FDR managed to deliver his ends the old fashioned way -- old justices retired and the new ones accepted the changing understanding of what was constitutionally allowed, a view convincing enough that top legal minds on the Court already accepted it on various matters. Not to speak of those off the Court. Thus, talk of "packing the Court" only suggests things were sped up a bit.

The immediate power, and this points to New Deal legislation over unions too, is smoothly regulating interstate commerce. The importance of regulation of health care and insurance -- including taxing those who don't have it & thus skewers the pool (and causes various other costs when they get sick) -- in this respect is more direct than any number of federal occupation and safety rules. Thus, the taxation power applies to "general welfare" broadly and in a more narrow respect. Not to speak of the fact that I don't know what Madison would think given the test of time; he changed his views on the constitutionality of the bank given that.

As I said upfront, I also think that various rights of citizenship are not properly secured without certain governmental protections. This too gives the government, the feds in certain ways, the power to regulate in this area as well.
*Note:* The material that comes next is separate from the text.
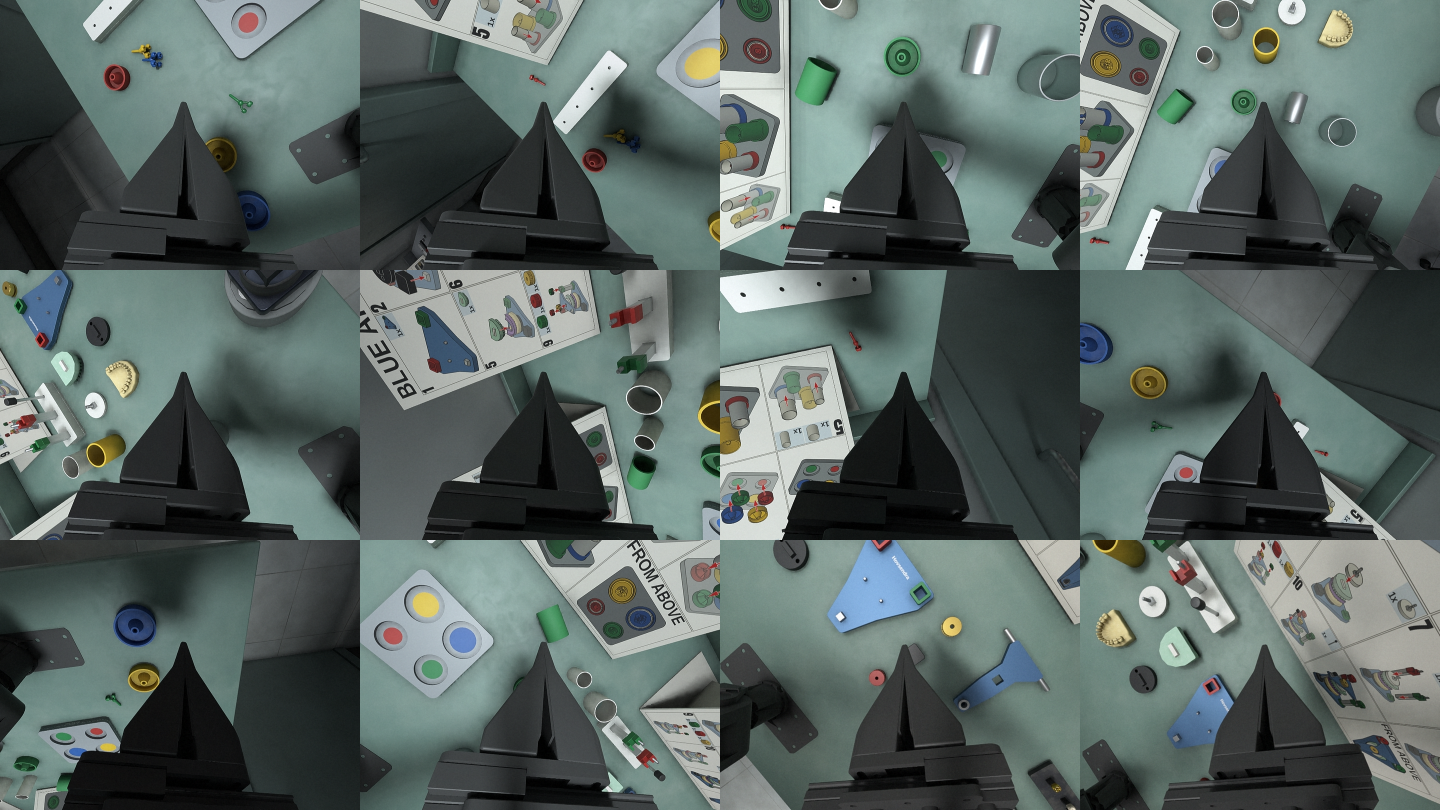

If someone shoots you or you get cancer, you will not just lay down and die, even if you don't have funds to pay for insurance. Those with kids etc. also don't (in the real world) have all these "choices" either. Likewise, the public option allows you to choose a non-governmental policy. To the degree that this won't happen, it will be stupid, but it doesn't rob Congress of the authority to regulate the right way in this area. And, the private insurance will be heavily regulated as well, so in no way truly "private" anyway. Still, somehow, we manage to have a police department ... some, I guess, rather just have a private service there too. Or, maybe fire departments. Once upon a time, such was the case.

I am not supporting any specific policy here either, so I don't really care what Obama said (anyway, if we accept what we are told, it seems what he wants and thinks Congress is willing to pass is not the same thing, so Congress -- or certain members there -- are the ultimate concern). Given reality now, Orwell would find your side more fitting of the term, methinks.